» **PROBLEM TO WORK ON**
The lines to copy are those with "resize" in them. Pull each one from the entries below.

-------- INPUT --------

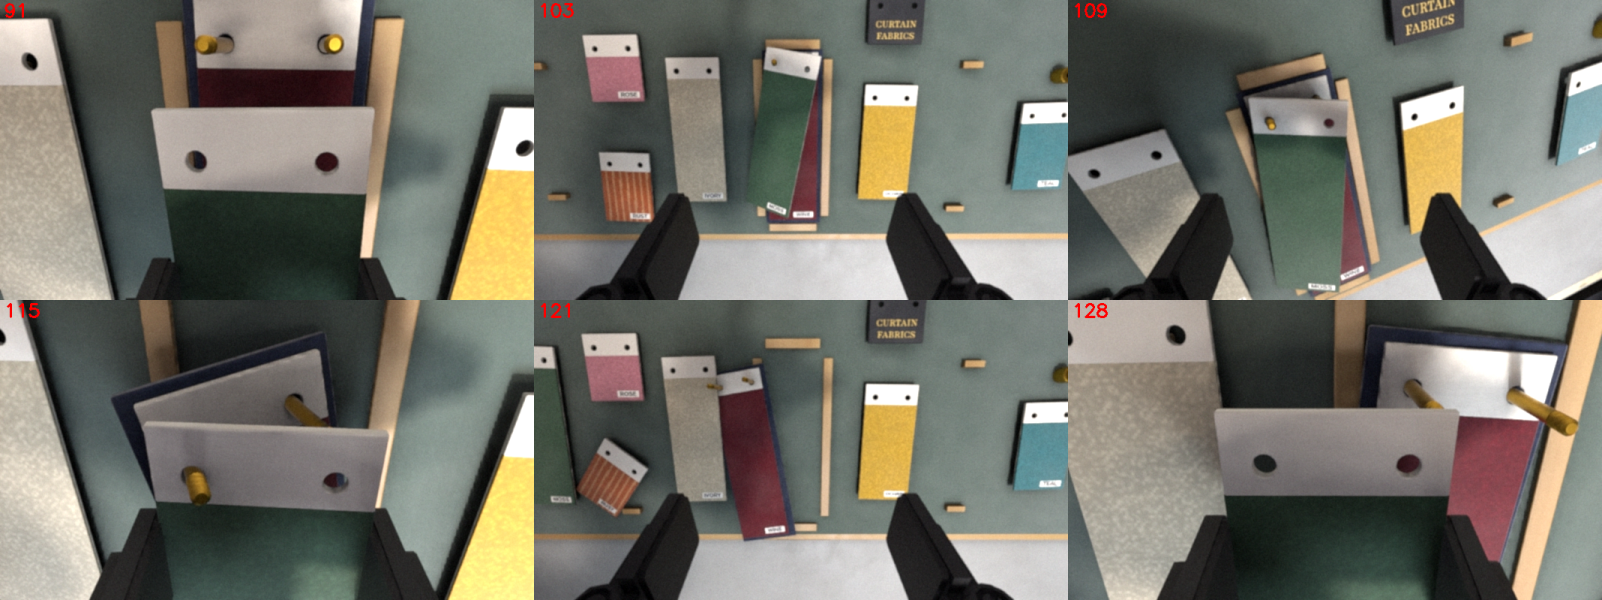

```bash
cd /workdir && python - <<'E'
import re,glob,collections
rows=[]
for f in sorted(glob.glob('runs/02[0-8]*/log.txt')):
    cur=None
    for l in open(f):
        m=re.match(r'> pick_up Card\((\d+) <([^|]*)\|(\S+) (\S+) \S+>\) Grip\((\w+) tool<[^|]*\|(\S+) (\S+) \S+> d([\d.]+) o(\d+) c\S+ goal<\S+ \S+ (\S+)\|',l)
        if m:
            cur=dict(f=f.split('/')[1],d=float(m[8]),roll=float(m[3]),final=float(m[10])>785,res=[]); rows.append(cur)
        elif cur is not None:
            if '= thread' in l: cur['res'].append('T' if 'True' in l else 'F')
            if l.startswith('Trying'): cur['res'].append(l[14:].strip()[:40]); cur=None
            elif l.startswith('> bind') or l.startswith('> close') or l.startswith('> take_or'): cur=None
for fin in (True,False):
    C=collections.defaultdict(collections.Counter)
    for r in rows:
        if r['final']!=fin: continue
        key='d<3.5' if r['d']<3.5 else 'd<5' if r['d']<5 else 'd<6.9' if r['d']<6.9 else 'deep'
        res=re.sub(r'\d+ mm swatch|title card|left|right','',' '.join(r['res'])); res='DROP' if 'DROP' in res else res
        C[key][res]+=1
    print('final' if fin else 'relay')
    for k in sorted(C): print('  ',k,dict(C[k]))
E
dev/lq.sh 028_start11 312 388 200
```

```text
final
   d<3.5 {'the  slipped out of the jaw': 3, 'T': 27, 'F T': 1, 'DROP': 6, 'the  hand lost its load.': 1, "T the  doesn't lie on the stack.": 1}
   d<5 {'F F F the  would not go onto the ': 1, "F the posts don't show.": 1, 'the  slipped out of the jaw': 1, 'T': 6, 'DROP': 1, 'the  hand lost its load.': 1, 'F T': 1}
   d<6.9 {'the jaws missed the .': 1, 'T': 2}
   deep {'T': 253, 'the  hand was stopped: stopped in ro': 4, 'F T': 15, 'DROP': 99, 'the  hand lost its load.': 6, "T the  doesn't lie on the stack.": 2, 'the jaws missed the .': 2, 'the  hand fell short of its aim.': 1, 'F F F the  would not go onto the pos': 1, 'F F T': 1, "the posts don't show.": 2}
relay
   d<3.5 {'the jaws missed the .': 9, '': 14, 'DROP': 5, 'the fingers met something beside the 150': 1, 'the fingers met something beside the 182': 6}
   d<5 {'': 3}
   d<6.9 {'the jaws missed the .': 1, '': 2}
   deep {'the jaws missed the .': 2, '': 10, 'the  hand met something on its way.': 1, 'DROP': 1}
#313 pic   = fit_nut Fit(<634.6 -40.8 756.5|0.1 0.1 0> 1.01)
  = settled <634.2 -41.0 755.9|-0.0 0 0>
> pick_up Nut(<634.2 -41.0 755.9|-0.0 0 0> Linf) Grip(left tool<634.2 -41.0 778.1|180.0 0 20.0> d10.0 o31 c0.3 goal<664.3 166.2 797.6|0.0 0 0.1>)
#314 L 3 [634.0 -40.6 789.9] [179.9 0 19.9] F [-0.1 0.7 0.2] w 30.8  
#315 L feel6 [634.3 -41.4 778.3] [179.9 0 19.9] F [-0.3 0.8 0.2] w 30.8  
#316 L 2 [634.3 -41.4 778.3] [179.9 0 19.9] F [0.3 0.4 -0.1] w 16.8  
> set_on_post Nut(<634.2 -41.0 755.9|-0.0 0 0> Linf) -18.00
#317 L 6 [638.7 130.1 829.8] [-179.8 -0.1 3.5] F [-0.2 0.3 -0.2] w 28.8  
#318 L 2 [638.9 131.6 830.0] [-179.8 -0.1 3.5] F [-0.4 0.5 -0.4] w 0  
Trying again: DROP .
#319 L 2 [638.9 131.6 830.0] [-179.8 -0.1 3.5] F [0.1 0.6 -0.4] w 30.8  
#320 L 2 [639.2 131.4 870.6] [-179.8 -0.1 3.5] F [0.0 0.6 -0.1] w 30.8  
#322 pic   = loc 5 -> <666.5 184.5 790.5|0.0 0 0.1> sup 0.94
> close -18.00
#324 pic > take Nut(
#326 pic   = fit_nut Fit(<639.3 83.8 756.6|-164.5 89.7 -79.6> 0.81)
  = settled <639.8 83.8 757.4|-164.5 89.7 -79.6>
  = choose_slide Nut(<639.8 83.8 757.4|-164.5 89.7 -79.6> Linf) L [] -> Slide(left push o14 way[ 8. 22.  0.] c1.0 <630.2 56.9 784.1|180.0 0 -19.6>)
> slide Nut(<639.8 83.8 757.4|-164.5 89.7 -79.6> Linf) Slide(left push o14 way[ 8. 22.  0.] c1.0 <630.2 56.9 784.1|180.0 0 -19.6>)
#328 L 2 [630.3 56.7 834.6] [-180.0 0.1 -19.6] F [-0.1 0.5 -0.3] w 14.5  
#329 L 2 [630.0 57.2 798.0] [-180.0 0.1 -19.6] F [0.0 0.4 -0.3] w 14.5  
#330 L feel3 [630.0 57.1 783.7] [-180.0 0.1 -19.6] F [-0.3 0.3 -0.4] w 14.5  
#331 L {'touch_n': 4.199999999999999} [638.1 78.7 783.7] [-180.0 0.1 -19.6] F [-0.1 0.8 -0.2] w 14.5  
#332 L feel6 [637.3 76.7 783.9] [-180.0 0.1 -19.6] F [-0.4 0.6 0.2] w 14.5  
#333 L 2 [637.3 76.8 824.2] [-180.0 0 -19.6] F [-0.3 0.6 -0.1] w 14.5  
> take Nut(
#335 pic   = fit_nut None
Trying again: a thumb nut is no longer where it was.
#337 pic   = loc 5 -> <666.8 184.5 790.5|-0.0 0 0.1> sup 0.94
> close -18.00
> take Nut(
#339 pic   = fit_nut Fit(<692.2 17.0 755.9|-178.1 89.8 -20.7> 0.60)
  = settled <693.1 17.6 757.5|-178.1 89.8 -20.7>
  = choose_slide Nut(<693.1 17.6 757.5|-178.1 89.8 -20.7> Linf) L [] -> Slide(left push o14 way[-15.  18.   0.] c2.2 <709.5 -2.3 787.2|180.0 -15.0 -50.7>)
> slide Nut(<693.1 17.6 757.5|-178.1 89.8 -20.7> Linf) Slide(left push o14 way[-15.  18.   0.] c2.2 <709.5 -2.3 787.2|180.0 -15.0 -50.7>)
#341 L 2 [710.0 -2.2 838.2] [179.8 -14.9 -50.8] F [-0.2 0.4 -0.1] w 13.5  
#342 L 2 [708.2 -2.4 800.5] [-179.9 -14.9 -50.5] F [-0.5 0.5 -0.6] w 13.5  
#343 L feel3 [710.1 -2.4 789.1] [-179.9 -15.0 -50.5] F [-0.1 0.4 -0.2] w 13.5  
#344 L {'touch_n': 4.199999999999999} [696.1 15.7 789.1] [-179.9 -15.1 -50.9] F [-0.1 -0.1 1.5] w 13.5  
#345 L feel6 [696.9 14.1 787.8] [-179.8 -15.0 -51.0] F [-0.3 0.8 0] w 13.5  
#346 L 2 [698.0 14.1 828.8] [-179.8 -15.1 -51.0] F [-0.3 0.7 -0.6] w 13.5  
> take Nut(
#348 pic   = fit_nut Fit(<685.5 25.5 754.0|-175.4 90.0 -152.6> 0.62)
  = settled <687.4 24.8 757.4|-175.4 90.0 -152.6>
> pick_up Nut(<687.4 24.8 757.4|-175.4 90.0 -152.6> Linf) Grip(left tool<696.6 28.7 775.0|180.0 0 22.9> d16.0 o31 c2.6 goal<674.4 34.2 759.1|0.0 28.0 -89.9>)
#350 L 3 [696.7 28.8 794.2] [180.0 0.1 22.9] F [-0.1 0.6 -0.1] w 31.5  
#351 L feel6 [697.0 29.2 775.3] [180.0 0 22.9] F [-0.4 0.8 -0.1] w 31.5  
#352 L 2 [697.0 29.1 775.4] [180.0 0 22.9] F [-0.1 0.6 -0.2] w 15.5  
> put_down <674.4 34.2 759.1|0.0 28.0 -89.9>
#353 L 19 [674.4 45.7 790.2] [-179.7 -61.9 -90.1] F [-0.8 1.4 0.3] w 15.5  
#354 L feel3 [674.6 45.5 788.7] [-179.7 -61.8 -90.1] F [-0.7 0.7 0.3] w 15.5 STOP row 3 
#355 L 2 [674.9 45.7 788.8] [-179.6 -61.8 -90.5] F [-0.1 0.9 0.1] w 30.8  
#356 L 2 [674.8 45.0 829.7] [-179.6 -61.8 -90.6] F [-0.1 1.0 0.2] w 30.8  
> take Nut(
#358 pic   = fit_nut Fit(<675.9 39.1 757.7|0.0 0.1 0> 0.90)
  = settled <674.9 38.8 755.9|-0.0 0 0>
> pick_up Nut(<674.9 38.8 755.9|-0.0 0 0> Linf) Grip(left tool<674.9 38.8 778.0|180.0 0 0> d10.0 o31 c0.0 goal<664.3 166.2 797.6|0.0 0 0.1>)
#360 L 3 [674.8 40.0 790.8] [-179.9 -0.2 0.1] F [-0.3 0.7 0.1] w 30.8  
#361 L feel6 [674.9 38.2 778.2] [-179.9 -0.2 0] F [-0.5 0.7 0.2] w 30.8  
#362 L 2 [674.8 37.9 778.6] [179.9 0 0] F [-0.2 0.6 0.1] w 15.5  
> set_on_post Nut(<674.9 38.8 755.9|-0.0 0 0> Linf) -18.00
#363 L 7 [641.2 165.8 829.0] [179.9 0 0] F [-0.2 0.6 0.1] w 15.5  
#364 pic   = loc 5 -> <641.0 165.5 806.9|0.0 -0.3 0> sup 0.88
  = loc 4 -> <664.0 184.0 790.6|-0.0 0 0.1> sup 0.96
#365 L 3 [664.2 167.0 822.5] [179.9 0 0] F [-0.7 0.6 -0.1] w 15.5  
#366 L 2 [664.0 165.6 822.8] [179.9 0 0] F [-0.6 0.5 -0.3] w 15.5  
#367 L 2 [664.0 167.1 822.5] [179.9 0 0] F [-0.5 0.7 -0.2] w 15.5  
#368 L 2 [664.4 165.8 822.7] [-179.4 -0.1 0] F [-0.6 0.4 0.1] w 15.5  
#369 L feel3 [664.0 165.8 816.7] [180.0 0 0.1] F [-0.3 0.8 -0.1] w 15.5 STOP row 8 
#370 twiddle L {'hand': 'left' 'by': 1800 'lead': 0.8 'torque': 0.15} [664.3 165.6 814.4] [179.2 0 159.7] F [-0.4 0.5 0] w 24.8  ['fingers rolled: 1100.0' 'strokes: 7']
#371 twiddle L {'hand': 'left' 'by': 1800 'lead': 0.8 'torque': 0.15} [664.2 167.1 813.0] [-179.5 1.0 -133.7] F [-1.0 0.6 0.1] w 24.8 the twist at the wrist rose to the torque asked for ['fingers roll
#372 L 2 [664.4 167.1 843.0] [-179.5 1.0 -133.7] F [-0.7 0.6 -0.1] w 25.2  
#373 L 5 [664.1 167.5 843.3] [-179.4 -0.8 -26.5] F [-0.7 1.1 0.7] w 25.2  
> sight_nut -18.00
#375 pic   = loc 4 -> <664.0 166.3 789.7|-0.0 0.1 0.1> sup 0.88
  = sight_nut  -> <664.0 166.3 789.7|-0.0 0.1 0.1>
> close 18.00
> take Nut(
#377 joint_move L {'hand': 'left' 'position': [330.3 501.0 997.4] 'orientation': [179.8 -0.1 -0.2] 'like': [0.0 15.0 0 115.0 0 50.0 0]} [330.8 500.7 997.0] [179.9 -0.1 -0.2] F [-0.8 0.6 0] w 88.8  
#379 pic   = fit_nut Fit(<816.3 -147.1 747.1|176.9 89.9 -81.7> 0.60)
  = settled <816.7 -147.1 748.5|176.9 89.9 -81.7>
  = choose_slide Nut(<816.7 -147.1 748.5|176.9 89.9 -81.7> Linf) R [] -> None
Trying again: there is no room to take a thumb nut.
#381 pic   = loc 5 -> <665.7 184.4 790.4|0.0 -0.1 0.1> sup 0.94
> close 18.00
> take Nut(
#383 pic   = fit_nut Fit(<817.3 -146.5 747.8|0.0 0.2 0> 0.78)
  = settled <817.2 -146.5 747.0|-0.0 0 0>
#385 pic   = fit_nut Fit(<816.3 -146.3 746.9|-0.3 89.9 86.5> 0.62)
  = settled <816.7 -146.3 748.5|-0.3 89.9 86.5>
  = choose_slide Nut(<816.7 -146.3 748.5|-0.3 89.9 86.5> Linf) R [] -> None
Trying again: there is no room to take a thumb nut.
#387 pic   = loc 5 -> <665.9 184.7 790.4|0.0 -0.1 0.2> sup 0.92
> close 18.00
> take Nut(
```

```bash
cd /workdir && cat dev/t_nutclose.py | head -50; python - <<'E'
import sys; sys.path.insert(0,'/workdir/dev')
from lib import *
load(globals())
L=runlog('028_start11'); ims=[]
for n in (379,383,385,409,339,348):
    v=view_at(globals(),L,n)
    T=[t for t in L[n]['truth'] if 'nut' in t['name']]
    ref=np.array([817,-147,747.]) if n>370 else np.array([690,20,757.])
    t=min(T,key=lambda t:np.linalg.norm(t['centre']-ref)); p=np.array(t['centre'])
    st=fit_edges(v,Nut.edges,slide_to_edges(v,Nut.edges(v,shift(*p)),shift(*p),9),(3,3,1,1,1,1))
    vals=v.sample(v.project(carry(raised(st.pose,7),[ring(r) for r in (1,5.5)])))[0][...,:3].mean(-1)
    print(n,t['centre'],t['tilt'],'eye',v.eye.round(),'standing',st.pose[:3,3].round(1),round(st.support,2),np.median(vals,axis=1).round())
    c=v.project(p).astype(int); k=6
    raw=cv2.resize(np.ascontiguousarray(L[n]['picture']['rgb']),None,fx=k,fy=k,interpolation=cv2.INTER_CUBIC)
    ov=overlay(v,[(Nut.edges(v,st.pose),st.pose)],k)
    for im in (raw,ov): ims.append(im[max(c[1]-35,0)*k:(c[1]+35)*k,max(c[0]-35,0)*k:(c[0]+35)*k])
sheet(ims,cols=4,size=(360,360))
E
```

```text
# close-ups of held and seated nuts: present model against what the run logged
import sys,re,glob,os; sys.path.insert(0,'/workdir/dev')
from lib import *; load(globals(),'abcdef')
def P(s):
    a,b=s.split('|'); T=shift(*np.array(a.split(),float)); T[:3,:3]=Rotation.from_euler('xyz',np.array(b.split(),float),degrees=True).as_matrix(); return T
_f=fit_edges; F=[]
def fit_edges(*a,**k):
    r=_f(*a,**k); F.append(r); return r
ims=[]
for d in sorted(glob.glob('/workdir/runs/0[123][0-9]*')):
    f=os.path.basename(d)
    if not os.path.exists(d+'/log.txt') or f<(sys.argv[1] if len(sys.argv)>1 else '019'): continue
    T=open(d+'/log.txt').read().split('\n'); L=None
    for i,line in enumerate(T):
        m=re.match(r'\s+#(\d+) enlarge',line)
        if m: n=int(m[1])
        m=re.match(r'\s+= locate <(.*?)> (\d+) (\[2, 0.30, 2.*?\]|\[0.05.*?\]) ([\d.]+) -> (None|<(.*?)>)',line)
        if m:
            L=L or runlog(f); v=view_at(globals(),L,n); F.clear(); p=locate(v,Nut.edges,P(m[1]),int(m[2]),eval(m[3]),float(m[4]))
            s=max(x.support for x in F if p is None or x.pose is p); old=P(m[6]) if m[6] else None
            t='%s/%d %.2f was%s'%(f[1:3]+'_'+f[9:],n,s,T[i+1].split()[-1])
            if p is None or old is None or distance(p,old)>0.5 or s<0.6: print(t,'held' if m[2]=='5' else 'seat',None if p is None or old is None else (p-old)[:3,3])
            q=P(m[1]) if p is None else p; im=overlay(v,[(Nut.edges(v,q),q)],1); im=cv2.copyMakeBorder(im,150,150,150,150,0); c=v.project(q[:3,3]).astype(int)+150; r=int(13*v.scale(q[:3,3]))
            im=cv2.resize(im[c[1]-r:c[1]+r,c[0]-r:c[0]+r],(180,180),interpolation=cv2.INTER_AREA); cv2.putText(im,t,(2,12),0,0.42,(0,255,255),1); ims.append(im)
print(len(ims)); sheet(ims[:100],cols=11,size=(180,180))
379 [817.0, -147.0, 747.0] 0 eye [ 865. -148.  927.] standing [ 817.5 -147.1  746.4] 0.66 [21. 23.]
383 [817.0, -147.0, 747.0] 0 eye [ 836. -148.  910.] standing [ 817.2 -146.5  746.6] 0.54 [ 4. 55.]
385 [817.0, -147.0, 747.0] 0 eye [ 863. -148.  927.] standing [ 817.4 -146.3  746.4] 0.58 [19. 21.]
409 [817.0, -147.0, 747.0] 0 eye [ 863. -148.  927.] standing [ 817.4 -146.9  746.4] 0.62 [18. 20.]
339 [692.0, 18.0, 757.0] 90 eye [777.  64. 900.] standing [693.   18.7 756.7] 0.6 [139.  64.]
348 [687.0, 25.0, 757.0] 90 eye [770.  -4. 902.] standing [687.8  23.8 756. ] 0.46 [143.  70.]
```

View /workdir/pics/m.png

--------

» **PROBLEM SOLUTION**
    raw=cv2.resize(np.ascontiguousarray(L[n]['picture']['rgb']),None,fx=k,fy=k,interpolation=cv2.INTER_CUBIC)
            im=cv2.resize(im[c[1]-r:c[1]+r,c[0]-r:c[0]+r],(180,180),interpolation=cv2.INTER_AREA); cv2.putText(im,t,(2,12),0,0.42,(0,255,255),1); ims.append(im)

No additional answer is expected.